一人きりになった部屋で、僕はしばらく同じ体勢のまま、頭の中を駆け巡る様々な声を聞いていた。
「じゃあ……陽花たちは北の住宅街に聞き込み、椿ちゃんは指宿と、ショッピングモールを頼む」
「分かったわ」
「分かりました、帆足様」
日曜日。
真琴さんの指示に、集まった令嬢の面々が力強く頷く。総勢20名ほどだろうか。皆表情が引き締まっていた。今日こそ友人をこの手で見つけるのだと鼻息を荒くしている。寒さは相変わらずだ。白い息が幾つも、湯気のように立ち上っては消えていった。太陽はまだ昇りきっていない。中天には薄暗い雲が広がっていた。
そんな中、学校近くの公園に集合した僕らは、今日も今日とて人海戦術で行方不明者の捜索を続けていた。もう何日も、休みの日は……いやたとえ平日だろうと……ずっとそんなことを繰り返している。だけど未だに楓さんは見つかっていない。それもそのはず、彼女はすでに死んでいるのだ。この中で僕だけがそれを知っているというのも奇妙な感覚だった。
(ようやくこの時が来た!)
それはそれとして。僕の中で俺たちが息巻いた。
(この時を待っていた)
(沢北椿と二人きりになるこの時を)
沢北楓がいなくなってから、すでに二ヶ月近く経っている。切断した人差し指は、既に腐りかけ黒ずんでしまっていた。残された時間は思っているよりも少ない。

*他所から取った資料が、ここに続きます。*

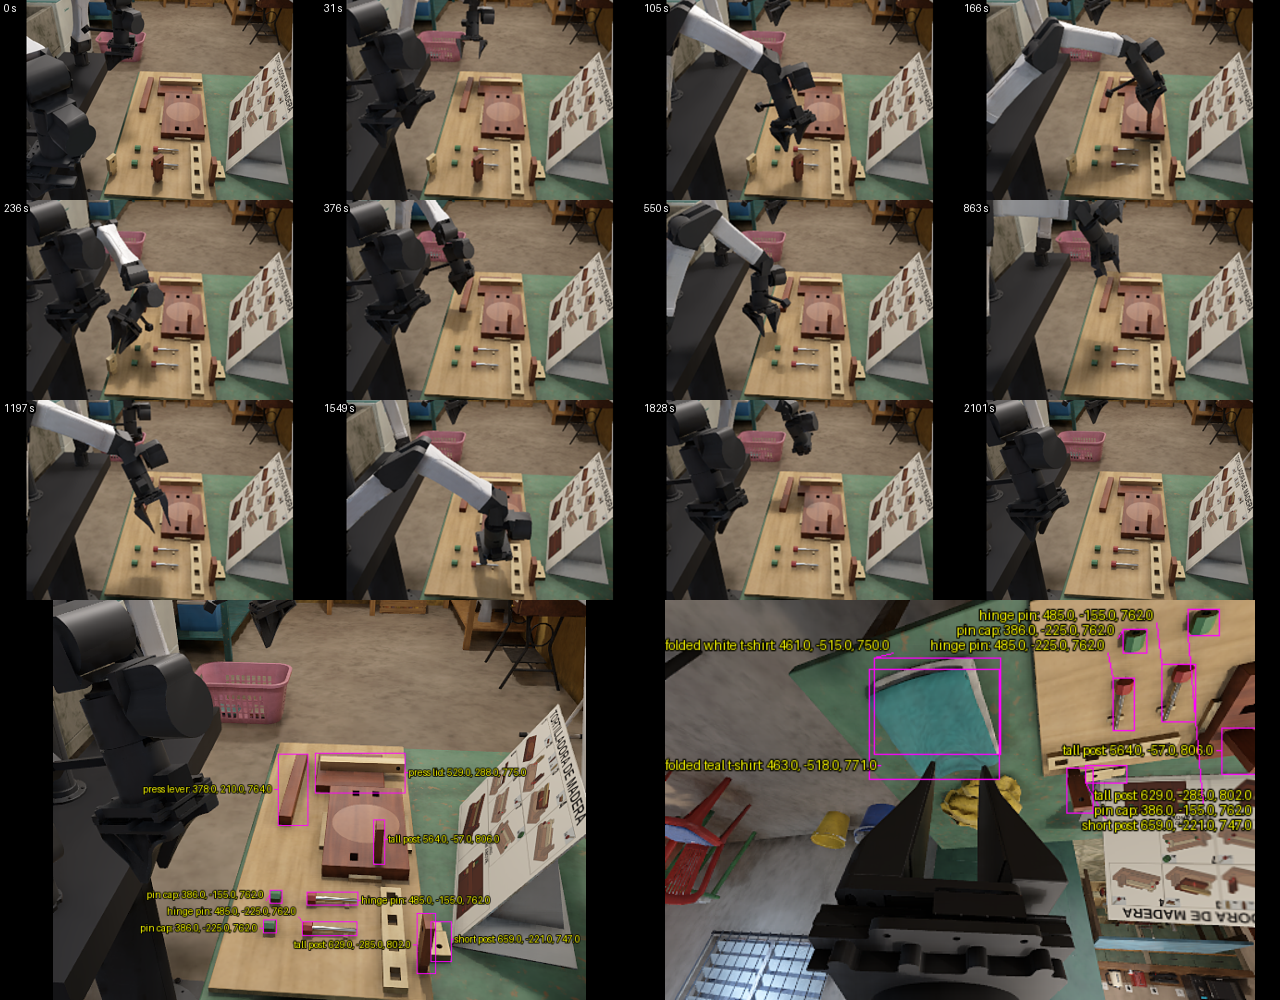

妹の……樹の動向も気になるところだった。樹が引き出しの前で跪いていた時は肝を冷やしたものだが……(あの時アイツは、親に没収された携帯ゲーム機を探していると言っていた。だが、果たして本当のことを言っているかどうか)……とにかく早めに動いた方が良いのは確かだった。
やはり真琴さんと手を組んだのは正しかった。帆足組(僕が勝手に名付けた)は毎回二人か三人組になり、町中を聞き込み・捜索に当たっていた。僕も何度か会合に参加して、じっくり時間をかけて彼女の信頼を獲得して行った(この日が来るまで、本当に何日も無駄に過ごしてしまった。見つからないと分かっているものを探すフリをするというのは、いつもの倍は疲れる作業だった)。
そして今日。
捜索隊に加わって約一ヶ月。
僕はようやく、ようやく楓さんの妹・沢北椿と二人きりになれたのだった。
「指宿」
真琴さんが僕の肩を叩く。
「今日も頼んだぞ」
僕は絵に描いたようなほほ笑みを浮かべて軽く頷いた。彼女も、その取り巻きも、こちらを疑うような素振りは一切見られない。本当にここまで、短いようで長い道のりだった。もう少しで、次の指を切ってしまおうかという衝動に抗えないところだった。
「落ち込んじゃダメよ!」
「今日こそお姉ちゃんを、見つけてあげるからね!」
皆が椿ちゃんを励ましていく。椿ちゃんは疲れた顔をしていたけど、気丈にもほほ笑んで見せた。
やがてそれぞれ散会し、僕らは近所の寂れたショッピングモールへと入った。人気は懸念していたほど多くなかった。椿ちゃんは僕の横にくっついて、キョロキョロと店内を見回していた。いるはずのない姉の姿を見つけようと、必死に。
僕も僕の方で上の空だった。
ようやく二人きりになれた……千載一遇のチャンスだ。貴重なこの数時間を無駄にするつもりはない。僕は潜ませた紙袋を、カバンの外から何度も手触りで確かめた。しばらく店内を回りながら、僕は眈々とその
指……彼女の指はやはり、姉と同じような形をしているのだろうか?
歩いている間、僕はずっと指のことが気になってしょうがなかった。
視線がどうしても伏し目がちになる。
触り心地はどうだろうか?
(匂いは?)
(長さは?)
(色は?)
(刻まれた皺の数は?)
姉の指と妹の指を、並べて比べて見ると言うのはどうだろう? 舐めたらどんな味がするだろう? やはり違うのだろうか? それとも……嗚呼……早く……その指を自分のものにしてしまいたい……!
「あ……
とある花屋の店先の前で、彼女はふと立ち止まった。鮮やかな黄色やオレンジ色の花弁から(樹が腐ったような)特徴のある匂いが漂う。出来るだけ匂いの強いところを歩こうと言うのは、僕なりのささやかな戦略であった。
「その花がどうかした?」
「お姉ちゃんが……楓お姉ちゃんが、この花、好きだったんです」
そう言って少女は少し寂しそうな顔をした。
僕の方はと言うと、視線はずっとその白い指先に注がれたままだった。一瞬、その指を掴んでしまいたい衝動に駆られるも、必死に堪える。
「早く……会えると良いね」
(もうすぐ会わせてあげる)
「……はい」
僕はさりげなく少女のそばに近づき、指の入った紙袋をそっと取り出した。一瞬、臭いが漂ってきたような気がしたが、しかし周囲に立ち込める花の香りで、それほど気にならない。それから僕は急いで彼女のバッグの中に滑り込ませた。